Они смотрели друг на друга. Сема ничего не мог разобрать. Умерла?.. Лицо Семена Никитича было бледно и дрожало.
– Что? – крикнул Сема, но вместо крика вырвался еле слышный хрип.
– Бла-го-по-лучно, – сказал Семен Никитич, и челюсть его прыгала, и утомленное лицо было неспособно выразить радость.
– Ну-с! – раздался за ним веселый бас, неожиданный в маленьком профессоре. – Ну-с, первый папаша, можете взглянуть на вашего гражданина. Прекрасный, замечательный парень и будет озорником – экий скандал поднял, чтобы выйти на свет!
Сему повели смотреть ребенка. Ребенок кричал с жизнерадостным азартом, широко разевая беззубый рот.
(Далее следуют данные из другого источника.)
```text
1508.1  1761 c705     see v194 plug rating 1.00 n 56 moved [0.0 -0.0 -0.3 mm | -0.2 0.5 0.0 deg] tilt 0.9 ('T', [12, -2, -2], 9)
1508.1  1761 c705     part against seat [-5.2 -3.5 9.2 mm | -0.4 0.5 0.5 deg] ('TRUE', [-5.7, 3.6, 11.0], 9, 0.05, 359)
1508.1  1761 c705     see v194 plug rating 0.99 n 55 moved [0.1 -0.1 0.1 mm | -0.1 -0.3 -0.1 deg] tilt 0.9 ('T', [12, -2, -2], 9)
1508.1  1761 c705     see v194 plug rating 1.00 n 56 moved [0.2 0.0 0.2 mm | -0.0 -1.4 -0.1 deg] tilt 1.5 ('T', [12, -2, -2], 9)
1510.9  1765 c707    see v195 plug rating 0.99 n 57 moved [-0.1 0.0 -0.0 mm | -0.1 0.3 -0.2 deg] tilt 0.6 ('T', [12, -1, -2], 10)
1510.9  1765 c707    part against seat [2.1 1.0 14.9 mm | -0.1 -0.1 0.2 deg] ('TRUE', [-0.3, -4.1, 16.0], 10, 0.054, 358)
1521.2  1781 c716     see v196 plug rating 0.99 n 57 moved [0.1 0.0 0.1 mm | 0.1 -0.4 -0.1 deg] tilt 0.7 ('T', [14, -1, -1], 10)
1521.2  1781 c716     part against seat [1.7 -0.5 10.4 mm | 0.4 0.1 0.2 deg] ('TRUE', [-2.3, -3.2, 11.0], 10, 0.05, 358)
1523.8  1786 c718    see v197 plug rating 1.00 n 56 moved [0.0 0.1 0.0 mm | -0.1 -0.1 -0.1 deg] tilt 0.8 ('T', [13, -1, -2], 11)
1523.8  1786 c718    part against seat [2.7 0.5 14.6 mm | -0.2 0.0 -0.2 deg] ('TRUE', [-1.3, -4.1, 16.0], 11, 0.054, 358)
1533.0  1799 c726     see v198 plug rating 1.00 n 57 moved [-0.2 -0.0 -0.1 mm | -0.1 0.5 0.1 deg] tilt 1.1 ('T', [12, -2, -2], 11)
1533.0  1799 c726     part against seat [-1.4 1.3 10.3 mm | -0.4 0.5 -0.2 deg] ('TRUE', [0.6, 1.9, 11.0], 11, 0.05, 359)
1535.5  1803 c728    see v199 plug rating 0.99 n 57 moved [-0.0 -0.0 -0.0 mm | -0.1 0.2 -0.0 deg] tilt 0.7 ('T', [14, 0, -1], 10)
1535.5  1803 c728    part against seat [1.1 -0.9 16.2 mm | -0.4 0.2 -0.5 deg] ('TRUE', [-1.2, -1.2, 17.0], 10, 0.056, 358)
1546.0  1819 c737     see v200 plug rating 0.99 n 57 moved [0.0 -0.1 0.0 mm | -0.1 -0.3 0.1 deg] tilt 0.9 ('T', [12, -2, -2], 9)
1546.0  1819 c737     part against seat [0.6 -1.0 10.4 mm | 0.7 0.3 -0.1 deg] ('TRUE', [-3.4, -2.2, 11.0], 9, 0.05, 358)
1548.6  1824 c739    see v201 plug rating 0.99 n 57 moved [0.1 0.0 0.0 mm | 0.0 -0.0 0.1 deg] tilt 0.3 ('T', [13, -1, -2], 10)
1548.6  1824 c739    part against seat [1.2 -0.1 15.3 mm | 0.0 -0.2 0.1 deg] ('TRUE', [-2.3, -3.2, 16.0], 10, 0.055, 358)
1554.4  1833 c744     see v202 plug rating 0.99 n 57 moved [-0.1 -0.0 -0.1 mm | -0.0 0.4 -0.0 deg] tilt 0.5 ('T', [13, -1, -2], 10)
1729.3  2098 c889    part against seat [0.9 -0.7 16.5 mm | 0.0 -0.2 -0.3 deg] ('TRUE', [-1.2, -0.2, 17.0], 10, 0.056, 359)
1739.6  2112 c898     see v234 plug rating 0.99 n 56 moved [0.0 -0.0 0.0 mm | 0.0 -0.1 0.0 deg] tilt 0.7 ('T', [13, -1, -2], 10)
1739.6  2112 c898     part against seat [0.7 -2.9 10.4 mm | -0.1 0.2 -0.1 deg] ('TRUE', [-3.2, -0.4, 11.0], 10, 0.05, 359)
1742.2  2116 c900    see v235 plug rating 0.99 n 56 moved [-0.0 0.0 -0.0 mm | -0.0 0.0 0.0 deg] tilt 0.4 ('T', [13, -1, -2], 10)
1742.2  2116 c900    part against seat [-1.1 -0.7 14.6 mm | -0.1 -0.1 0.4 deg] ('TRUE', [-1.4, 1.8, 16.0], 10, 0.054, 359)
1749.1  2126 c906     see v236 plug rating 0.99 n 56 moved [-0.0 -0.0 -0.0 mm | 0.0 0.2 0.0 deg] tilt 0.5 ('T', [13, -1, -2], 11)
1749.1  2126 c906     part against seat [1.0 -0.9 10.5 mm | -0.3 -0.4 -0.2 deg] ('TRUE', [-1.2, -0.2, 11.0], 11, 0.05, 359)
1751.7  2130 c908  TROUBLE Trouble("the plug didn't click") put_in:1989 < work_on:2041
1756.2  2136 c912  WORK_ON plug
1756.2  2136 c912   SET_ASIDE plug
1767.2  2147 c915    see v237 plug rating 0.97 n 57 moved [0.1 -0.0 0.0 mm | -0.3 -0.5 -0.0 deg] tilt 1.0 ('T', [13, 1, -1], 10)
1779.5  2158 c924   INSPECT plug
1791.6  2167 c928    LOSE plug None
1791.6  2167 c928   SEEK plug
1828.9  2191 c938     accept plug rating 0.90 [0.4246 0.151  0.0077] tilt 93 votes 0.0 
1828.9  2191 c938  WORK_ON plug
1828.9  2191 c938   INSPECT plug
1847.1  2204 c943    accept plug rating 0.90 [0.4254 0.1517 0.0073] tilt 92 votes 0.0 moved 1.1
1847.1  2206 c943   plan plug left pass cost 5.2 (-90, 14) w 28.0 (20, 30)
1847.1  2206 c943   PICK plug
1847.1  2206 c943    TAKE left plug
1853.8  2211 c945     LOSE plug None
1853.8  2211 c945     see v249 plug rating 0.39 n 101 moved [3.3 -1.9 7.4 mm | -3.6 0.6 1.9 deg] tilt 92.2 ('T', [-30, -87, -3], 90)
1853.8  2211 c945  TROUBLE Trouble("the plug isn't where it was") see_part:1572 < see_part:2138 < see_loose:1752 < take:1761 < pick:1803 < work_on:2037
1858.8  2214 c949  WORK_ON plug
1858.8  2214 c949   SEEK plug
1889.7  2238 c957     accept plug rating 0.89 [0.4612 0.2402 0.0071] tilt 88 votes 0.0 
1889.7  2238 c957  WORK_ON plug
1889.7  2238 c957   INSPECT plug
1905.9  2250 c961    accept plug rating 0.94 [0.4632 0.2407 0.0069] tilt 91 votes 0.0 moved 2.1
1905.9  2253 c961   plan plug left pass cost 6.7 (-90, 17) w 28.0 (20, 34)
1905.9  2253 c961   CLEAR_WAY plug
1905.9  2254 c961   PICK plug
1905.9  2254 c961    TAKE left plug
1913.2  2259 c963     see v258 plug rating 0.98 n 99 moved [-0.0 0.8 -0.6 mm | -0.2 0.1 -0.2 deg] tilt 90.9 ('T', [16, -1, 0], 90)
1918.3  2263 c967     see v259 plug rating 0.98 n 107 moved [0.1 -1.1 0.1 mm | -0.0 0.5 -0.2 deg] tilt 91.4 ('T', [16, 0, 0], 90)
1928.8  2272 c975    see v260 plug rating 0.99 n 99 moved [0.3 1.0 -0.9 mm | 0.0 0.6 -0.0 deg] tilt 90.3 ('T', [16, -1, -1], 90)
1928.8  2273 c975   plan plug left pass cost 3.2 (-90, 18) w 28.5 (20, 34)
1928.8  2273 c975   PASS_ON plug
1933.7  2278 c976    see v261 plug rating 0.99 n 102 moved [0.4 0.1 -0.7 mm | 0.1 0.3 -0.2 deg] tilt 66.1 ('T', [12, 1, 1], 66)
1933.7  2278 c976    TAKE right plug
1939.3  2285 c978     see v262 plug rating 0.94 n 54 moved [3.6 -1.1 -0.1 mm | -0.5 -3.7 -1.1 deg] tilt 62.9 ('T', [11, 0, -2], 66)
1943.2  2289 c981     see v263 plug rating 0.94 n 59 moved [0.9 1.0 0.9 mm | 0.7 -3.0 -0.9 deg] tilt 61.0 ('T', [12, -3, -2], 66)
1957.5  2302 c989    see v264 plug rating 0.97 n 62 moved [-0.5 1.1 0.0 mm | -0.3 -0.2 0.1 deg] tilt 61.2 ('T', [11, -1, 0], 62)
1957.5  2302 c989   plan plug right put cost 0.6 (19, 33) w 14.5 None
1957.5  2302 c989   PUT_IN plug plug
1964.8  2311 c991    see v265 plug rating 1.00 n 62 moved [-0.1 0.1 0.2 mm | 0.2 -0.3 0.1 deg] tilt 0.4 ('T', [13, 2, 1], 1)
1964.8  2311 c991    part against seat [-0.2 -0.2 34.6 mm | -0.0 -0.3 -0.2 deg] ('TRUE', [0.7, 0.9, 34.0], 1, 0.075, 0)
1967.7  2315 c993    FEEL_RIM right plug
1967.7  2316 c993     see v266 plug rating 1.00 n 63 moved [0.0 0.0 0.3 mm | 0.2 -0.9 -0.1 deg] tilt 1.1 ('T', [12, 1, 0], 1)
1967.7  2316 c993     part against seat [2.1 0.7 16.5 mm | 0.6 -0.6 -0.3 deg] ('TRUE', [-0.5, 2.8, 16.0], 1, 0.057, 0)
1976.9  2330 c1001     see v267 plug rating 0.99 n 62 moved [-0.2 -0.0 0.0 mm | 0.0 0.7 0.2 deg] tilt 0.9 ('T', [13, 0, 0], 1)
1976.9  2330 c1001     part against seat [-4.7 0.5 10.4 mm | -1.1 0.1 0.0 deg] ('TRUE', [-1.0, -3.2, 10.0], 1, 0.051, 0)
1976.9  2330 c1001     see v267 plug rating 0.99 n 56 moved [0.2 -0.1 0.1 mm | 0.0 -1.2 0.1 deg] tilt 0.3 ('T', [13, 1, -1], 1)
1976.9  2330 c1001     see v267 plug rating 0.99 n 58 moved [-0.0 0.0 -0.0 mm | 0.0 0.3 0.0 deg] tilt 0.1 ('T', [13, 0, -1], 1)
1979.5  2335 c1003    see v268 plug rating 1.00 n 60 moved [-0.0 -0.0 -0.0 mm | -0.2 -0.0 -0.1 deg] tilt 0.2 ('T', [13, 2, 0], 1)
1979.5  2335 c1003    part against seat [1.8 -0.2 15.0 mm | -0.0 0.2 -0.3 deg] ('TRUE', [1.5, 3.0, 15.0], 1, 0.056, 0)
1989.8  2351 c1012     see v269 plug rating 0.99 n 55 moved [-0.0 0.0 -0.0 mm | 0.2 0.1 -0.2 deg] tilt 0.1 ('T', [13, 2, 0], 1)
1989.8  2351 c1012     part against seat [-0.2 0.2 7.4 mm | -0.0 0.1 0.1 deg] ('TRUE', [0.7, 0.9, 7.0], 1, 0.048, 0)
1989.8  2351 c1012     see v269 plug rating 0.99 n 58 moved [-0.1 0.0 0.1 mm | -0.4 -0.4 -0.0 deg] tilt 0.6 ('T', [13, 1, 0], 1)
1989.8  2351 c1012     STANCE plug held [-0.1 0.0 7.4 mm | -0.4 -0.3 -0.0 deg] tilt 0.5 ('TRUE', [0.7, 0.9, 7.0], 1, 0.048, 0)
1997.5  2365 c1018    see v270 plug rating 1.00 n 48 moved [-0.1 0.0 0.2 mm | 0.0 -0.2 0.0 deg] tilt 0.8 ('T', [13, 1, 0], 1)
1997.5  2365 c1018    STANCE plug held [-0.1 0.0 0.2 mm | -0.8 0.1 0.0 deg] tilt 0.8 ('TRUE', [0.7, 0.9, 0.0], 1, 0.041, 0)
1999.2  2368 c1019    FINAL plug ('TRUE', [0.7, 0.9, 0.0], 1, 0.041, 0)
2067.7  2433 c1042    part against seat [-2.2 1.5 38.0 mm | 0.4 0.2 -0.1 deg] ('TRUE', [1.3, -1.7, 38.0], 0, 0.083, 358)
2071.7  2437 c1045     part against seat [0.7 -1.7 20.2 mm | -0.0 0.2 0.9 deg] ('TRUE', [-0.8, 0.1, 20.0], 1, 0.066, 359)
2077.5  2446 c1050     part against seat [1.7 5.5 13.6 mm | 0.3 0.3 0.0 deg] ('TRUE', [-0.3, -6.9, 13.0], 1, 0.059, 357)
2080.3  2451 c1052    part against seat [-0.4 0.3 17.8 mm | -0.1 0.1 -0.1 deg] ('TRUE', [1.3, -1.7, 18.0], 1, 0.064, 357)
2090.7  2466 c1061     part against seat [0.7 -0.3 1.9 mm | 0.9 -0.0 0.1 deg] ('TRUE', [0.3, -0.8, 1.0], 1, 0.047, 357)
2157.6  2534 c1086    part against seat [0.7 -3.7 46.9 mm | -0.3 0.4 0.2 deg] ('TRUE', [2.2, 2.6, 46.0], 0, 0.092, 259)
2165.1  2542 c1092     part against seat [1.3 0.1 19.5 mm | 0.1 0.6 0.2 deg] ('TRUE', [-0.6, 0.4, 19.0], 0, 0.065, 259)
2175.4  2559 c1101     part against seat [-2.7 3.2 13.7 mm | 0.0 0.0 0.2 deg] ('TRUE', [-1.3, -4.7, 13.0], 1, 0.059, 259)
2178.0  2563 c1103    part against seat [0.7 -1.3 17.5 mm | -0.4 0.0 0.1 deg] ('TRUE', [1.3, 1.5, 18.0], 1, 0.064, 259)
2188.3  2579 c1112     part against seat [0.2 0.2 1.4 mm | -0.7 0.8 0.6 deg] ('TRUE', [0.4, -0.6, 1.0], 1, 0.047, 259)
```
У него были Тонины, смелого рисунка, брови, и Сема жадно ухватился за это сходство, чтобы не найти другого, возможного…
– А как Тоня?
– Ваша Тоня – героиня, – с удовольствием сказал профессор. – Я уж говорил ей – покричи, легче будет. Так ни одного крика. А уж роды были – ой-ой-ой! Я таких трудных родов давно не видел.
Тоня была слишком утомлена, и Сему не пустили к ней. Он вышел на залитое солнцем крыльцо и привычно опустился на ступеньку.
За домами, вдалеке, грянул оркестр. Снова оркестр? Ах, да! Митинг. Он вдруг вспомнил, что должен был выступать. В три часа. А сейчас сколько?
Было уже четыре. Не кончился ли митинг? Он сорвался с места и побежал. Он с трудом протискался сквозь толпу к деревянному помосту. Он увидел на помосте красивого и юного командира Красной Армии, широким жестом рук как бы обнимающего всю толпу, всю стройку.